На полках продуктовых шкафов мы обнаруживаем: муку, сахарную пудру, сахар, сахарозаменитель, рис, сухой тмин, сухую мяту (все — сильно поеденное молью), нераспечатанные запасы печенья («Рич-Ти», «Дайджестивз», «Райвита», крекеры с кремом), банки ананасов в собственном соку, фасоли, быстрорастворимых супов, тунца, сладкой кукурузы, растительное масло, бутылку ванилина, три пакетика корицы, вустерский соус, табаско (многие продукты просрочены лет на десять); в ларе с мукой найдены две сотни фунтов в вышедших из обращения пятифунтовых банкнотах, в пакете сахарной пудры — кольцо с бриллиантом. Кольцо Сэм кладет себе в карман, мятые, траченные молью банкноты с головой королевы — в бардачок автомобиля.

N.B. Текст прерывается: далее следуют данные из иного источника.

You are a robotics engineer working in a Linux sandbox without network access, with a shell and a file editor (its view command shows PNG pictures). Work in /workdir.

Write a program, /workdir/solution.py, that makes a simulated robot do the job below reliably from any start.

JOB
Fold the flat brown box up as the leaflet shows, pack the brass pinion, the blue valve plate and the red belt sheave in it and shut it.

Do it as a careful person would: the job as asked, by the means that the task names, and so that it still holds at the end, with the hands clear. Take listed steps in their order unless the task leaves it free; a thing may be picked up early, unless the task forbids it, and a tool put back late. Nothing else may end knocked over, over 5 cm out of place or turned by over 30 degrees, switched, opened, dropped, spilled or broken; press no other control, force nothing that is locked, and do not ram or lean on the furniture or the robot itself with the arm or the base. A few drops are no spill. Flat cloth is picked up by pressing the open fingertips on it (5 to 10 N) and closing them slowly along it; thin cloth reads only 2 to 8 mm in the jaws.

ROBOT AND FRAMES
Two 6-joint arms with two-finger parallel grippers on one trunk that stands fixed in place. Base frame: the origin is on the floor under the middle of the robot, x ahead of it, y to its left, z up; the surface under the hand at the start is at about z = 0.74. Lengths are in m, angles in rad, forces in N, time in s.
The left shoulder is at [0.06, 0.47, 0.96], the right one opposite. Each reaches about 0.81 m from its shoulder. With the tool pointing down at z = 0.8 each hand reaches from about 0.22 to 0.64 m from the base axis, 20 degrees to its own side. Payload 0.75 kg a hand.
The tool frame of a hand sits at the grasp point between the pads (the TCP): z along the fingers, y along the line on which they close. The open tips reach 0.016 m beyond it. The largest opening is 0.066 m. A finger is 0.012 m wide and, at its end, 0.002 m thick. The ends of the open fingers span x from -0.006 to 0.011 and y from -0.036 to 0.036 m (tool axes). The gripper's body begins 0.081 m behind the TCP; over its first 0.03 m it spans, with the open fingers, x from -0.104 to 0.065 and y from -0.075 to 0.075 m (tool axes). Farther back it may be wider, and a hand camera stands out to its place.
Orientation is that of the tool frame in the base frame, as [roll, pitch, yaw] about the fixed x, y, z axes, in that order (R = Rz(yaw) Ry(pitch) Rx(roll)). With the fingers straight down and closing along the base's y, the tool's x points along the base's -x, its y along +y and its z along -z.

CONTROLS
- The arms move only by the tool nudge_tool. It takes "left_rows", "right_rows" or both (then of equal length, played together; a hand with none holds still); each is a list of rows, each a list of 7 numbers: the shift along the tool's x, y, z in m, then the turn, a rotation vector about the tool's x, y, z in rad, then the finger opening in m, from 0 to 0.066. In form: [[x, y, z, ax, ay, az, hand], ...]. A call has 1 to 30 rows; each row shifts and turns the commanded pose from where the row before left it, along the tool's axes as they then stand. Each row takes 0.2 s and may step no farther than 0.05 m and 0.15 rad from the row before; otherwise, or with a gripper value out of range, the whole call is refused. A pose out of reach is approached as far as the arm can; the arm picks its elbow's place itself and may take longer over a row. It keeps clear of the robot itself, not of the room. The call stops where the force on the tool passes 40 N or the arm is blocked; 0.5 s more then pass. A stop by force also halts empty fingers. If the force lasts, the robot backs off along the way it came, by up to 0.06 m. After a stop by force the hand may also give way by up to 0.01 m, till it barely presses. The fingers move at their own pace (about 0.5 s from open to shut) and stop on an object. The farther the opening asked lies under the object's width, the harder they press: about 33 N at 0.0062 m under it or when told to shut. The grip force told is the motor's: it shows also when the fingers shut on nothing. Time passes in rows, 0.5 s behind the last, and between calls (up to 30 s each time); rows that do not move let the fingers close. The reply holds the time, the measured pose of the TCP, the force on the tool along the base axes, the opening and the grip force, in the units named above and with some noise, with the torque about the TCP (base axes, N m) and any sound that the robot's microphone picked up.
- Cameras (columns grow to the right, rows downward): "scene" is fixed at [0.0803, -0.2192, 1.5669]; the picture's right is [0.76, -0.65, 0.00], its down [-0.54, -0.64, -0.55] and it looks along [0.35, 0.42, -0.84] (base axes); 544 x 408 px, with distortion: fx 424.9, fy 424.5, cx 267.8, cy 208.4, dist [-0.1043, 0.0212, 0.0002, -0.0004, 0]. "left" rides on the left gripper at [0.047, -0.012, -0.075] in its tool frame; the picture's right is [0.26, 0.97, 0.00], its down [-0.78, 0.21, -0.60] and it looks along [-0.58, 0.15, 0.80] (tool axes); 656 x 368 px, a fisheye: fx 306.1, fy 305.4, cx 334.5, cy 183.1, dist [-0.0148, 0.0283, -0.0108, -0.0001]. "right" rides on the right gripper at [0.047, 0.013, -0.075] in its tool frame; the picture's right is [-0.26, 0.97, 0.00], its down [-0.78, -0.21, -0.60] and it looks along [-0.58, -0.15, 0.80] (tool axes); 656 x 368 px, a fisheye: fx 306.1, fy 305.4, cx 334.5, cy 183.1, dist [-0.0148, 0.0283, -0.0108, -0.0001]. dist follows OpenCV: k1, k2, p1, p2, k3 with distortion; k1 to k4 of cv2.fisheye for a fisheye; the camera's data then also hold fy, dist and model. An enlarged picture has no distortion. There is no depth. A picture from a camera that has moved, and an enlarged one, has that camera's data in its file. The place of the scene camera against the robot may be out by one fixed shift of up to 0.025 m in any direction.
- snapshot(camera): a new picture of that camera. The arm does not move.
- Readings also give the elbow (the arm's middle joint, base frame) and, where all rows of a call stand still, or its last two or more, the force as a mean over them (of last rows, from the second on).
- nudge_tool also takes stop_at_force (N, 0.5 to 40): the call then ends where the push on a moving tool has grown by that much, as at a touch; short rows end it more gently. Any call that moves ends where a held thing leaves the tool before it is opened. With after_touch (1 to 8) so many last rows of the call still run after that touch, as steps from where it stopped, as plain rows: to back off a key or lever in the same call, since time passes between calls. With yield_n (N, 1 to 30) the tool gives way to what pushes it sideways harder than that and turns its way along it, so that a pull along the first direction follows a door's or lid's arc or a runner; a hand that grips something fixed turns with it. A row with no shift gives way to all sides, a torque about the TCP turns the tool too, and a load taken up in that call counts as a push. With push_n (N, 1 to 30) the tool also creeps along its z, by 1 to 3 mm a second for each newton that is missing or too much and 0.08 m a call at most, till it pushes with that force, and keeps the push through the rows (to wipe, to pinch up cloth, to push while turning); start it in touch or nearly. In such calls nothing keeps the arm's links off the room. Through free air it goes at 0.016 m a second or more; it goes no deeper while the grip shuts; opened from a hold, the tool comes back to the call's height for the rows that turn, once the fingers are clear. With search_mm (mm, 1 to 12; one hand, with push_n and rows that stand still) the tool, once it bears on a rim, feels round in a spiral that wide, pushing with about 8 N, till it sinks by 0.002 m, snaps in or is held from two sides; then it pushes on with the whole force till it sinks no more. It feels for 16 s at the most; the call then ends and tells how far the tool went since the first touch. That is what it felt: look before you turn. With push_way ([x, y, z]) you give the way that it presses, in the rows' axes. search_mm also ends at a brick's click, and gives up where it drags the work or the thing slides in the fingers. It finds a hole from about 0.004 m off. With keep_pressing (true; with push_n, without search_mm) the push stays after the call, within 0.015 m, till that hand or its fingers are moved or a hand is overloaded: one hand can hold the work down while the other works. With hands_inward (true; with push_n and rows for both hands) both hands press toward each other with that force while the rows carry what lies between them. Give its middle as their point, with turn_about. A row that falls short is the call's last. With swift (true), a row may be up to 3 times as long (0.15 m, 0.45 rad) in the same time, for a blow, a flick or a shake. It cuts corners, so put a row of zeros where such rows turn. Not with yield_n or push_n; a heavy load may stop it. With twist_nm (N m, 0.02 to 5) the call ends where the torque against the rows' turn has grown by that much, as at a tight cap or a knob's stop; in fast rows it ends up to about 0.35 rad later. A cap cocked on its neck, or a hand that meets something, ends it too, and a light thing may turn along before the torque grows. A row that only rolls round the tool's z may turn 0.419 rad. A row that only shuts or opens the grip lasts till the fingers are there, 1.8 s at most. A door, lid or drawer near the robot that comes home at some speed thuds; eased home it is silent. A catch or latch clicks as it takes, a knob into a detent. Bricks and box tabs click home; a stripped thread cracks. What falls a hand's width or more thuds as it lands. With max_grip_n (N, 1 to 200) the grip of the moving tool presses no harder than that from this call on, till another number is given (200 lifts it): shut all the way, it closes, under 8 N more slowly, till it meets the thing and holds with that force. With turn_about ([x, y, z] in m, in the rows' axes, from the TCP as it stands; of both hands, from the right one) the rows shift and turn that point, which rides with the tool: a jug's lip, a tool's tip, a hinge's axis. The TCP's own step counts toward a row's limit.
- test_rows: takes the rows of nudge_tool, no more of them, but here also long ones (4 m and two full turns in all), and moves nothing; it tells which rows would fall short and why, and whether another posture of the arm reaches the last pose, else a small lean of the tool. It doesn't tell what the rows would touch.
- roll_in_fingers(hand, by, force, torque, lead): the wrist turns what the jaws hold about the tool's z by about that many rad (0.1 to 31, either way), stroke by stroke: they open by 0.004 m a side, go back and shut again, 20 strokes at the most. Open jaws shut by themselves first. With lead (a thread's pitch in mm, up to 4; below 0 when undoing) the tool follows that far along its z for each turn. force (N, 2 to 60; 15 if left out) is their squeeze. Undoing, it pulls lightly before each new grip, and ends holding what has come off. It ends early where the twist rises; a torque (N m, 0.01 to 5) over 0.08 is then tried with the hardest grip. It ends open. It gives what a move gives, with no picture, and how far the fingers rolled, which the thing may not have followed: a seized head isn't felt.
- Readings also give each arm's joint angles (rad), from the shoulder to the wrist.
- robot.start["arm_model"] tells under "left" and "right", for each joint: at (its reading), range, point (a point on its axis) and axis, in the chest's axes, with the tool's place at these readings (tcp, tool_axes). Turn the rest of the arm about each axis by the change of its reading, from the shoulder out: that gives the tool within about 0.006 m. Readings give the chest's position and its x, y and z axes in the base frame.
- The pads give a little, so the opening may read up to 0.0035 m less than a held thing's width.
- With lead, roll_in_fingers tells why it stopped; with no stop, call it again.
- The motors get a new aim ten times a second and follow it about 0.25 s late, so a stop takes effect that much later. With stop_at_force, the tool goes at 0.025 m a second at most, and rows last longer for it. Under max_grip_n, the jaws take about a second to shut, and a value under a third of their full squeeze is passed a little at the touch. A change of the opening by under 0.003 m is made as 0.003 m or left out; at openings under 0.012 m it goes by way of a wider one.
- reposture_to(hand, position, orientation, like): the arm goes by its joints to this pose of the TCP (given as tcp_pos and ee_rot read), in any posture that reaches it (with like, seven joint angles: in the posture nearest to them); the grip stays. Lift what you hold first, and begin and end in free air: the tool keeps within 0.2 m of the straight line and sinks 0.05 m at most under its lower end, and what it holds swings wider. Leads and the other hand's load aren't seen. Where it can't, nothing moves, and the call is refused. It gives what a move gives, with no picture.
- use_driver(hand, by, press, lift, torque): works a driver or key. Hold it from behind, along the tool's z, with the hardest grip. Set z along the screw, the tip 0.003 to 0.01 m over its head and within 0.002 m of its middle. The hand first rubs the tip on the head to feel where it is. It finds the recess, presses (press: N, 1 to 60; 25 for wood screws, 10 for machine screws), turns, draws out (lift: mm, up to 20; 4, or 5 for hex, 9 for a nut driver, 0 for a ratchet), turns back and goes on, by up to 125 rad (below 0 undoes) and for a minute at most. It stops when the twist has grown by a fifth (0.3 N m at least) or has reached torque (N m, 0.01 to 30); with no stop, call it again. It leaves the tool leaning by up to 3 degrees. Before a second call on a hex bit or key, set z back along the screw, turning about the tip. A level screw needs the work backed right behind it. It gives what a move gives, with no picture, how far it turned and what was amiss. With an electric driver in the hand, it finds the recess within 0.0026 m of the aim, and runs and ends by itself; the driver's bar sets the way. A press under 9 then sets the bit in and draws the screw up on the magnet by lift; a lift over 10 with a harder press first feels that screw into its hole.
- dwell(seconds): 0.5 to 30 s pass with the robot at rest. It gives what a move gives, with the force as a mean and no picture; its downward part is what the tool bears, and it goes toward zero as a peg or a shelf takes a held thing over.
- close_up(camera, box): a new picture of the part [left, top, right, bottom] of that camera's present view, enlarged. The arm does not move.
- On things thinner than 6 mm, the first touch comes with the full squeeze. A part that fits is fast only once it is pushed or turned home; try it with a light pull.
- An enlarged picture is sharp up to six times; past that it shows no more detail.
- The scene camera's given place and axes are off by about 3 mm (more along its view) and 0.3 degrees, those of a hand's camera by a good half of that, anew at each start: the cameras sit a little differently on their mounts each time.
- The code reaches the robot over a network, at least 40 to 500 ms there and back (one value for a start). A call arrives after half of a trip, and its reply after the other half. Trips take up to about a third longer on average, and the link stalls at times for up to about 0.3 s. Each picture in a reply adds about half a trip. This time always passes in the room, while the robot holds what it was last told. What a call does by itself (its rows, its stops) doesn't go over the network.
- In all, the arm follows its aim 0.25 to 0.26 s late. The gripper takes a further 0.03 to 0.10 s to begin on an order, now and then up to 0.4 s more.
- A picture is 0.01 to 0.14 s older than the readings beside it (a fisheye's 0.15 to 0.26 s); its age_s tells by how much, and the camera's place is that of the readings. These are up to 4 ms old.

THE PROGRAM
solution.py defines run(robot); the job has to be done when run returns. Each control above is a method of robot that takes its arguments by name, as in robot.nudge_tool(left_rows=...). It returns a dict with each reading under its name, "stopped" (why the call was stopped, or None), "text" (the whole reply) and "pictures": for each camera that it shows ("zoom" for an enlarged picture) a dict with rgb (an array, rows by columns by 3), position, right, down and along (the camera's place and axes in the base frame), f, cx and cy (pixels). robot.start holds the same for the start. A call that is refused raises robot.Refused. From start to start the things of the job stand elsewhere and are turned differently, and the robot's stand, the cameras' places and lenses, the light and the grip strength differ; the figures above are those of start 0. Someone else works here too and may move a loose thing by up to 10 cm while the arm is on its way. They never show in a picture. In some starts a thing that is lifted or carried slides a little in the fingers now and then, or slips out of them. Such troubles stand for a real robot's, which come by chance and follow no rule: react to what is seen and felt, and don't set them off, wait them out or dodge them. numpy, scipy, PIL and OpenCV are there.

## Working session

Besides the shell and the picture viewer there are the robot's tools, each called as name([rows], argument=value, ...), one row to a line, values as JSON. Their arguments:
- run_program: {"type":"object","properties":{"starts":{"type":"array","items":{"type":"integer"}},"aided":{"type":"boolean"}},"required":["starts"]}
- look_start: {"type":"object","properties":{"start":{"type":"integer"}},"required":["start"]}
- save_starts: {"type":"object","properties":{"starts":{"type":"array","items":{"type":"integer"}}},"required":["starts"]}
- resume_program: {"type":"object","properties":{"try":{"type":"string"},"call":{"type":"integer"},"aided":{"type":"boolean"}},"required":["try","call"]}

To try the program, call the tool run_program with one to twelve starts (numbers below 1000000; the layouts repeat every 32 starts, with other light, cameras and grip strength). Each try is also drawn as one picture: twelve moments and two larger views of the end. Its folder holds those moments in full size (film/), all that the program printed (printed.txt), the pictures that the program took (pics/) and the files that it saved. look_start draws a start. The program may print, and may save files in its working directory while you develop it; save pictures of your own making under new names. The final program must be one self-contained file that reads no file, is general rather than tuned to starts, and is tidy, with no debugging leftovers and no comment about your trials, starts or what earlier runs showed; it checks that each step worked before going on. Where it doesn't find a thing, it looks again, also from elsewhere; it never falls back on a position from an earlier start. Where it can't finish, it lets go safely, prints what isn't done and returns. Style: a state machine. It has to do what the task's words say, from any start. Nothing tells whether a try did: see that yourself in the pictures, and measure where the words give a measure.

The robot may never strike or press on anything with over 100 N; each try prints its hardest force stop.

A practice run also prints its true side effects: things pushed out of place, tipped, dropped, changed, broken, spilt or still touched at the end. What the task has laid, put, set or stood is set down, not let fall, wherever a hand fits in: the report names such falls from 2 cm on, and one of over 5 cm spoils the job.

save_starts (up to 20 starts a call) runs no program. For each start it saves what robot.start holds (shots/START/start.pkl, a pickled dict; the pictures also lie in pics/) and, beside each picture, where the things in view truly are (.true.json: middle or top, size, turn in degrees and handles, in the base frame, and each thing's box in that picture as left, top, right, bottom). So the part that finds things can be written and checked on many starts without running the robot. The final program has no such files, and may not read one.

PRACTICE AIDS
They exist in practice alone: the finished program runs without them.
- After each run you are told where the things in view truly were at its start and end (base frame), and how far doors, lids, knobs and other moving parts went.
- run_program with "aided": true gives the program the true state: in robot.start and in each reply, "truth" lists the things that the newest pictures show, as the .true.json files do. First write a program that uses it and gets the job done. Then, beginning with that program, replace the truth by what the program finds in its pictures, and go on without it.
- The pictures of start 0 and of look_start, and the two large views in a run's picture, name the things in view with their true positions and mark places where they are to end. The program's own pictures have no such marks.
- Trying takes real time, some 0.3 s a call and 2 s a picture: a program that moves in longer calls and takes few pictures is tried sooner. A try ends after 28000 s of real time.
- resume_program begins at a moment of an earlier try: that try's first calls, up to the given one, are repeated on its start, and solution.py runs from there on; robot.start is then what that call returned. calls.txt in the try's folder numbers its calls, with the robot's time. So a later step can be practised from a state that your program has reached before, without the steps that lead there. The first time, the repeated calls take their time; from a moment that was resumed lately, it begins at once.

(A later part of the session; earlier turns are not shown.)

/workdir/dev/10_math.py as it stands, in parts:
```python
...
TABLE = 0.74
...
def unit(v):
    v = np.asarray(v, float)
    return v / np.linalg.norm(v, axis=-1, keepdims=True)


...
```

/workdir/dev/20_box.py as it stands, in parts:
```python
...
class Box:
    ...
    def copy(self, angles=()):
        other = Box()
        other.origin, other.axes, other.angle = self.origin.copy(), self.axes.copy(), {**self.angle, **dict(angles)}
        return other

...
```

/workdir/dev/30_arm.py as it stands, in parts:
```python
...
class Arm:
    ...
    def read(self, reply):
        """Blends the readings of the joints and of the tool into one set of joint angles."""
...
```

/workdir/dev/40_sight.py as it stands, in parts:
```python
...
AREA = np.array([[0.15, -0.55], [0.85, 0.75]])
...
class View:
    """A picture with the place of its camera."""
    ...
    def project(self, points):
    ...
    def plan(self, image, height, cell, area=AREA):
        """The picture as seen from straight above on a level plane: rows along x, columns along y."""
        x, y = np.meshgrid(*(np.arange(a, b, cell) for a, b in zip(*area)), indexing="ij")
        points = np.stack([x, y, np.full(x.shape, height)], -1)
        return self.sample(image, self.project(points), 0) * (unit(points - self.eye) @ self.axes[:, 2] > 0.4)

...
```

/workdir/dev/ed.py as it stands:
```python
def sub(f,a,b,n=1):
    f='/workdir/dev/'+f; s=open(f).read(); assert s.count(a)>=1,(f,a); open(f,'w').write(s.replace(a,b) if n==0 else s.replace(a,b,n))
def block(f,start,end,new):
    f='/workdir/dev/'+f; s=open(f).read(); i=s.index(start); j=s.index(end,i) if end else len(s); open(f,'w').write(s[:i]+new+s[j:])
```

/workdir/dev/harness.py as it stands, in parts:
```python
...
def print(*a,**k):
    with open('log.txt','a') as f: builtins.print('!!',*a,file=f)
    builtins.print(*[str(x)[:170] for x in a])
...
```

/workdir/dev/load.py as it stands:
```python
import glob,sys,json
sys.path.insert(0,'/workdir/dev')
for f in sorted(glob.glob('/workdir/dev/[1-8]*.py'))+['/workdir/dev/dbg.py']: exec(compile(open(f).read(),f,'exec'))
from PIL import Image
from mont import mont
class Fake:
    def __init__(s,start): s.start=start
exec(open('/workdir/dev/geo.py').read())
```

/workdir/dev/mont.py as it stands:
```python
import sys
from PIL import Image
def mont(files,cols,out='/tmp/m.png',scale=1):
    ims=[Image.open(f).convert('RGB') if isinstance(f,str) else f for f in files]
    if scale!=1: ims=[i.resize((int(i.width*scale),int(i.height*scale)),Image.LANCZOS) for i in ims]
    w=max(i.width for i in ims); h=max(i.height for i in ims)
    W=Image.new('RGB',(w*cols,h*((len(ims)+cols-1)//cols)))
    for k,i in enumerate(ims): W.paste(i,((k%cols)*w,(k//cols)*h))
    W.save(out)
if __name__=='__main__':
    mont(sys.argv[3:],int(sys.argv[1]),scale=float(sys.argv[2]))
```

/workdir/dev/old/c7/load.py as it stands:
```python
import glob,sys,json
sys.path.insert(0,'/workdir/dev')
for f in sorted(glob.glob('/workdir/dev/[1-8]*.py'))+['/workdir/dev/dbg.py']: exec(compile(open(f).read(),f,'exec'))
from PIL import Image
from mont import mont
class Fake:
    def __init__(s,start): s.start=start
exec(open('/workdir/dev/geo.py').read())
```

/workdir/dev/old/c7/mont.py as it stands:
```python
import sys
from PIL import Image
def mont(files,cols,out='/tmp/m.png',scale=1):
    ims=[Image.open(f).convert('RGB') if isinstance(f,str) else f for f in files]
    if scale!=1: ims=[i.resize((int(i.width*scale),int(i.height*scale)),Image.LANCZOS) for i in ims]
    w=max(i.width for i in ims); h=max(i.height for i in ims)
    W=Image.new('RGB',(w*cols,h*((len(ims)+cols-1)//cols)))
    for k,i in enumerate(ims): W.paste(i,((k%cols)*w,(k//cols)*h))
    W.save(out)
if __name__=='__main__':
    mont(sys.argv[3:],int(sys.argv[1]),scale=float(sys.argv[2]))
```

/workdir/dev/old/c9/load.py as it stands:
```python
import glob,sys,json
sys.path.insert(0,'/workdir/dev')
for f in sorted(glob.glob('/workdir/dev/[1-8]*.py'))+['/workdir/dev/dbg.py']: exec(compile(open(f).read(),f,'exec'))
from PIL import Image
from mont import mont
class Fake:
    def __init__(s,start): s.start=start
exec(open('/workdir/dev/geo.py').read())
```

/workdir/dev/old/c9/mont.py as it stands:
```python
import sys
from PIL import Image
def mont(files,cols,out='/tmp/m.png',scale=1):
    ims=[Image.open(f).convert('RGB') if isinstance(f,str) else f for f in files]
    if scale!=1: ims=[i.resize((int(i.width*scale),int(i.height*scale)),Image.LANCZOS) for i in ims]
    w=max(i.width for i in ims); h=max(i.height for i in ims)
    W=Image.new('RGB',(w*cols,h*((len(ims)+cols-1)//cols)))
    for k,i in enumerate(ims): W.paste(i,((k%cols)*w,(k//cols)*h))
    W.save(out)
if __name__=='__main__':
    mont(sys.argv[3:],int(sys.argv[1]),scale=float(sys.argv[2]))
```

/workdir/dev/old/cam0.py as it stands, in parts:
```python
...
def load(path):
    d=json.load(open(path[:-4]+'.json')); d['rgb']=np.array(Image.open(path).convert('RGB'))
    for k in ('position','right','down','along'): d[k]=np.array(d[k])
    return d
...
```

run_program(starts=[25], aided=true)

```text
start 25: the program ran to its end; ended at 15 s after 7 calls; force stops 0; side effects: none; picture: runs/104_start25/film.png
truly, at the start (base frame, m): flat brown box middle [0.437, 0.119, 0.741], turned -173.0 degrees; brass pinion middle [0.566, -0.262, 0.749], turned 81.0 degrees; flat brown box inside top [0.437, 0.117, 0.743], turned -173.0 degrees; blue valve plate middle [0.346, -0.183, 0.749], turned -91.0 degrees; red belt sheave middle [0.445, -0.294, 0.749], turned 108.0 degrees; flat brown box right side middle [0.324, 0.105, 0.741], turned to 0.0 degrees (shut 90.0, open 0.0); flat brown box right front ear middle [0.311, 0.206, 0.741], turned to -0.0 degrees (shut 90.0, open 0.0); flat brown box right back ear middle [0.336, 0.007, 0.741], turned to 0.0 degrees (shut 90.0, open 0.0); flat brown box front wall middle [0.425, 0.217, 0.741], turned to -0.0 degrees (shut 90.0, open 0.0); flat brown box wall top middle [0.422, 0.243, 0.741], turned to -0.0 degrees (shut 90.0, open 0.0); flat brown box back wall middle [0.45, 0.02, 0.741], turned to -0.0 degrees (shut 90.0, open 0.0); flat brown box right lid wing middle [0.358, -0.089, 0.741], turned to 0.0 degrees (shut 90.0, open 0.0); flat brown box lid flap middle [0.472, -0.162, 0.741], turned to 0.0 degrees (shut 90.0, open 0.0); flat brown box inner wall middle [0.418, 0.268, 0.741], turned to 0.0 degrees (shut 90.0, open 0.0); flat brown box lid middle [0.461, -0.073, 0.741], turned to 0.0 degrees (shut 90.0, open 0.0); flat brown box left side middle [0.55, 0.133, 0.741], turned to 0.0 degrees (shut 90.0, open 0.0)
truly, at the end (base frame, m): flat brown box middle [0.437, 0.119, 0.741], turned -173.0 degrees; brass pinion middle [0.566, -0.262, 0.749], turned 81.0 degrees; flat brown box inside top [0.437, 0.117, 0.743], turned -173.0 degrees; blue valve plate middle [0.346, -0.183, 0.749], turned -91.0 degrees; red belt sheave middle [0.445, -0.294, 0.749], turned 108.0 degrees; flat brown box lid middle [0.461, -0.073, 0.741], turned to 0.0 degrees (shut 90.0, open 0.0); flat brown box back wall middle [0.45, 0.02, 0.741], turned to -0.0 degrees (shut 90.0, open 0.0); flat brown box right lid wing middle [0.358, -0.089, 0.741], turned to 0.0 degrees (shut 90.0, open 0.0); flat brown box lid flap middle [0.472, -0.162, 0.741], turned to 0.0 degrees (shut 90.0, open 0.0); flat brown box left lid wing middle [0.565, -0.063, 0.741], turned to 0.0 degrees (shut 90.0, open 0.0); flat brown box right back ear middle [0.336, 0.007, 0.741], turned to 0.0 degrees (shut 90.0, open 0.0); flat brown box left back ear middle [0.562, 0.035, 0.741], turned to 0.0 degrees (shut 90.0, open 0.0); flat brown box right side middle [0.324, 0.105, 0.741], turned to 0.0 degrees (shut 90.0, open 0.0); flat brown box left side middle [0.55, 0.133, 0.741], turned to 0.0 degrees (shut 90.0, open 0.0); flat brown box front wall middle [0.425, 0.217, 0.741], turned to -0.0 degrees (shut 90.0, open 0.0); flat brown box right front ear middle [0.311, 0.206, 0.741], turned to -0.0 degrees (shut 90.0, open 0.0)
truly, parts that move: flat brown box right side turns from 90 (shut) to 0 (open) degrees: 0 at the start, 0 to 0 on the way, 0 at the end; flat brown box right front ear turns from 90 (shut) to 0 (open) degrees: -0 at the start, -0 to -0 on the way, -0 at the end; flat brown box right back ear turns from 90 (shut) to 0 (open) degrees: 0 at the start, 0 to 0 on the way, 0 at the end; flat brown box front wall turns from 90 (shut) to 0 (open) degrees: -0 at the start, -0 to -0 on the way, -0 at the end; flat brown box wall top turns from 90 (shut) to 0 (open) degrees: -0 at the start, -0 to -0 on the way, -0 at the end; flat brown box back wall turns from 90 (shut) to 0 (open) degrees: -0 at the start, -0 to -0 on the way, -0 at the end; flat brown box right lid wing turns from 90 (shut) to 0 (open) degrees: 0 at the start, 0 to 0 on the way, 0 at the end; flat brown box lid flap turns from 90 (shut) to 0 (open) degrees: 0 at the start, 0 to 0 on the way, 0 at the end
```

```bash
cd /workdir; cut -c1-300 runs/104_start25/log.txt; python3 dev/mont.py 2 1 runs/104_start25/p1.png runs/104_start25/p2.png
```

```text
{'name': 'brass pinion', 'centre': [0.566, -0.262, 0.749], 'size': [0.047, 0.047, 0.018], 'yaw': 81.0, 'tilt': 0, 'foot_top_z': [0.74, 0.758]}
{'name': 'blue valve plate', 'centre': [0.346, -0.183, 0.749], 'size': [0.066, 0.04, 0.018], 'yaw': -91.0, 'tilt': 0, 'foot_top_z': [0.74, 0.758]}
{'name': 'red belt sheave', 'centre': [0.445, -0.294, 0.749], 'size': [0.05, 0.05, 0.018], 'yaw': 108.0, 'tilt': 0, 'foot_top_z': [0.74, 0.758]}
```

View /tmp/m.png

Мы трудимся в поте лица своего, разбирая по кирпичику здание, возведенное тридцатидевятилетним браком наших родителей и нашим собственным детством; мы выбрасываем противень, на котором мама жарила пироги, горшок, в котором варила курицу для супа (обычное блюдо штетлов — его любил отец), потому что мама знала, что настоящая жена должна готовить, должна быть хорошей хозяйкой, должна весь день проводить у плиты, чтобы накормить мужа и детей, должна посвятить себя дому. «Но что значит это домашнее рабство, Алике, по сравнению с тем, что ждало меня в Германии — лагерь, каторжный труд, пуля в голову, когда я ослабею и не смогу больше работать» — так она могла бы сказать мне, но никогда этого не говорила, никогда не заговаривала о том, чего ей удалось избежать, предпочитая вспоминать о льняных скатертях матери, о кружевных наволочках и запахе отцовской трубки.